This is an adapted summary of a report originally published by the “全民公益“ WeChat account. See the Chinese original here.


In Dehong Dai and Jingpo autonomous prefecture in Yunnan, a couple have put down roots in a village far from their own origins, creating miracles everyday for eigth years for the people who live there.

How hard is it to teach children in the mountains? Here, in a place the locals call the “magical house”, a young married couple has made life more exciting than can be imagined.
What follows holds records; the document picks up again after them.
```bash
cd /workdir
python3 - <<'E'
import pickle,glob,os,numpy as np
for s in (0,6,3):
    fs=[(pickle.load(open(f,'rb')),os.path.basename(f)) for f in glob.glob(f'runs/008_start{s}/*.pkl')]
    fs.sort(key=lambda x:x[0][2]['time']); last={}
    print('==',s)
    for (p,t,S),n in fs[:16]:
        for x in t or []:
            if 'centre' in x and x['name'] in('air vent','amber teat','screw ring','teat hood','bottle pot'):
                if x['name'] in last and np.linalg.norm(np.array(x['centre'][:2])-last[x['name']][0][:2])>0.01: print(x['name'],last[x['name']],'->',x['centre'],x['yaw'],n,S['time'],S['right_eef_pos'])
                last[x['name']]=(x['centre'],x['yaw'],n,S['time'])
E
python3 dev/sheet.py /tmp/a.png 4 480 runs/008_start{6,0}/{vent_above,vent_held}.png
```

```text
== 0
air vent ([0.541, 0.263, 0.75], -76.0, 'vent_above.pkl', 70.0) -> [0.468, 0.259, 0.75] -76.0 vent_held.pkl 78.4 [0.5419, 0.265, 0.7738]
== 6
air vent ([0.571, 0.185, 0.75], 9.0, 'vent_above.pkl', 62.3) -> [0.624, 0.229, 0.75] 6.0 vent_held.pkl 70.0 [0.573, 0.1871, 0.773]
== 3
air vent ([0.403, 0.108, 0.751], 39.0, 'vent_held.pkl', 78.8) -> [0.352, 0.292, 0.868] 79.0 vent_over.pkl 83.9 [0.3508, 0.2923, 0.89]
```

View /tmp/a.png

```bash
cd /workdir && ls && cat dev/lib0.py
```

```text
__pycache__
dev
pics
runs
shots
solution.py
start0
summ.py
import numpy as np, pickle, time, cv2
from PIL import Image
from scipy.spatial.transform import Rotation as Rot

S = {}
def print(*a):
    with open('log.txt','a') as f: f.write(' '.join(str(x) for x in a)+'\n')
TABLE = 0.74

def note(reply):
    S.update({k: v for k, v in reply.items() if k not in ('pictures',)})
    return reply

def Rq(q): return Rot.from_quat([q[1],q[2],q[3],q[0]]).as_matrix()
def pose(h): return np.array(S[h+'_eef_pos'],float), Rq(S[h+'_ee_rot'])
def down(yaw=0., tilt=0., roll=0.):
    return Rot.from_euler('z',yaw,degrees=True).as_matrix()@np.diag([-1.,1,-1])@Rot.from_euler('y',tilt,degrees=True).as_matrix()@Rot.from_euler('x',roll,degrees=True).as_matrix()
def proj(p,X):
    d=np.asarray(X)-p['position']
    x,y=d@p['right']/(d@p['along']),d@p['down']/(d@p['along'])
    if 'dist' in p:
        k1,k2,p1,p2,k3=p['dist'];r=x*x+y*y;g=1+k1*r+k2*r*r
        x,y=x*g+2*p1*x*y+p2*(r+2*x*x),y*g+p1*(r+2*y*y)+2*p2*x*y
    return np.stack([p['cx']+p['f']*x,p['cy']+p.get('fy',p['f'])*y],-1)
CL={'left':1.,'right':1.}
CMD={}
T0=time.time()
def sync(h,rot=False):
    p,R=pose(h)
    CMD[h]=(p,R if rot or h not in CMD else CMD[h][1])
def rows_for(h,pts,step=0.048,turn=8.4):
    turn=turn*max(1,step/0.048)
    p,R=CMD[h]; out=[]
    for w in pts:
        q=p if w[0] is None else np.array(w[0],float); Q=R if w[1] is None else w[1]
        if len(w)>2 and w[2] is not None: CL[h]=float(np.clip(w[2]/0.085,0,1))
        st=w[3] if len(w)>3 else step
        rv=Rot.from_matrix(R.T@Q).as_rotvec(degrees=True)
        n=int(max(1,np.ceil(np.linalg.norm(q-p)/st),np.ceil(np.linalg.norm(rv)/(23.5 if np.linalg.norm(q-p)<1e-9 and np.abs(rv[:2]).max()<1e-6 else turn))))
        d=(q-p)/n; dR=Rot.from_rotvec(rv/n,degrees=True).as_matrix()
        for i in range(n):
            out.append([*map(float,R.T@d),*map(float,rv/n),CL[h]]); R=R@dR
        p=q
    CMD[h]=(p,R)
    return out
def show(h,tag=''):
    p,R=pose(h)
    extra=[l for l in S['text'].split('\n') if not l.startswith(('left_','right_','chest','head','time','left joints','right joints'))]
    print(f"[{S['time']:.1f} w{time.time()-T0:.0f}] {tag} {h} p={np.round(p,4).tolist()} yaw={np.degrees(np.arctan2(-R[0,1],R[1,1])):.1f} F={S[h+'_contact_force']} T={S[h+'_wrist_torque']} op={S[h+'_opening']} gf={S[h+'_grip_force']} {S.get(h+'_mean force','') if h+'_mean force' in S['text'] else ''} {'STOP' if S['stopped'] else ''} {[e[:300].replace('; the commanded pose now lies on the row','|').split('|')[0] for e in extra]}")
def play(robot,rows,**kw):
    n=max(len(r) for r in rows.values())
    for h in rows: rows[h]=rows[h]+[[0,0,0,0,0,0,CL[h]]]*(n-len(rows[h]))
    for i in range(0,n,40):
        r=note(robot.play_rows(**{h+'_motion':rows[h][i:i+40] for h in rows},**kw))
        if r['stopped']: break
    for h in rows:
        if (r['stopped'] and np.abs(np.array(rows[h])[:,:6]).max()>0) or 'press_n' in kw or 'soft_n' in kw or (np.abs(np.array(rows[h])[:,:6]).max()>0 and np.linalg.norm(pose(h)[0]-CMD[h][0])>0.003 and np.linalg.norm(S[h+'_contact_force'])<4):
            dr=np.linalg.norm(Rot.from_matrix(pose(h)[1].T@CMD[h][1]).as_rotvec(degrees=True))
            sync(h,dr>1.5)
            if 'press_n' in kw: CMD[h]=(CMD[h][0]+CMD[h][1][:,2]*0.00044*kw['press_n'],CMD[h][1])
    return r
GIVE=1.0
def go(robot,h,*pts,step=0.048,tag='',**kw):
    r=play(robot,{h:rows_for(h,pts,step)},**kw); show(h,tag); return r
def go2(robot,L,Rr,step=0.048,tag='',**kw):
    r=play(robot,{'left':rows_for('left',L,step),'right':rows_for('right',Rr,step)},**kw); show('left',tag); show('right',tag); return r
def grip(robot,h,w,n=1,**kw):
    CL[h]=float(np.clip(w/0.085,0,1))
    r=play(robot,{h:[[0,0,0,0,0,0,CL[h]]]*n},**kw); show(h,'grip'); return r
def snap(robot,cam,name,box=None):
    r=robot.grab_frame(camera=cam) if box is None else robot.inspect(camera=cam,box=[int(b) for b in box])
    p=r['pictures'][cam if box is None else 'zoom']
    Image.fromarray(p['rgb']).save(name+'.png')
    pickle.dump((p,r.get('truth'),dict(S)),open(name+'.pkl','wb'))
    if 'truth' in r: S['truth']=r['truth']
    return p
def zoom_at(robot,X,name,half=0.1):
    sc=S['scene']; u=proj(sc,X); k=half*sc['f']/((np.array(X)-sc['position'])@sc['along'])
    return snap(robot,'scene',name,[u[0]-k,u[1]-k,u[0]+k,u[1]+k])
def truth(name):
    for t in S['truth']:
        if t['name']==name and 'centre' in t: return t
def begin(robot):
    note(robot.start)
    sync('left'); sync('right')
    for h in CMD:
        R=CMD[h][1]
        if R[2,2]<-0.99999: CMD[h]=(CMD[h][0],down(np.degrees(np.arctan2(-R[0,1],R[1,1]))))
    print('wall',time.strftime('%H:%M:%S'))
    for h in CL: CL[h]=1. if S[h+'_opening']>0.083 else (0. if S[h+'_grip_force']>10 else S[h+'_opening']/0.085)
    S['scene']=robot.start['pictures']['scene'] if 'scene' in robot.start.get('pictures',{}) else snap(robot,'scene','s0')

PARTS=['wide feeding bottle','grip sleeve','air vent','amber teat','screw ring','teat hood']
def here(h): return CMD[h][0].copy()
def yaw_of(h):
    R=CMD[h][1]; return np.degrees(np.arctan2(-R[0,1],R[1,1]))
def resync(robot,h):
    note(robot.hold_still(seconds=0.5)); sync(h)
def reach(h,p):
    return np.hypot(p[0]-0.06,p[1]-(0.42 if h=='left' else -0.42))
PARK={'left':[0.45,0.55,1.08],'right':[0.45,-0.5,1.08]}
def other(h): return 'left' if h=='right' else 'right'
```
Lessons with dancing, painting, wilderness exploration, puppet shows, hiking… When children are motivated enough run to class from 15 different neighbouring villages, it’s hard to believe that teaching in this place could be hard!

The husband, known by his Chinese name Le An Dong (乐安动), is a foreign language professor at Beijing Foreign Studies University, hailing from the Netherlands. He is a long way from home, but likes to say that he is a Jingpo person mistakenly born in the Netherlands. His first time to Jingpo was when he was studying his PhD. In order to better research Zaiwa (a language native to Jingpo) he travelled to the region, fell in love with the local culture and ended up staying for ten years. His research not only culminated in a 1700 page book, but he also immersed himself in the local life and was accepted whole-heartedly by the local people. He loved it there.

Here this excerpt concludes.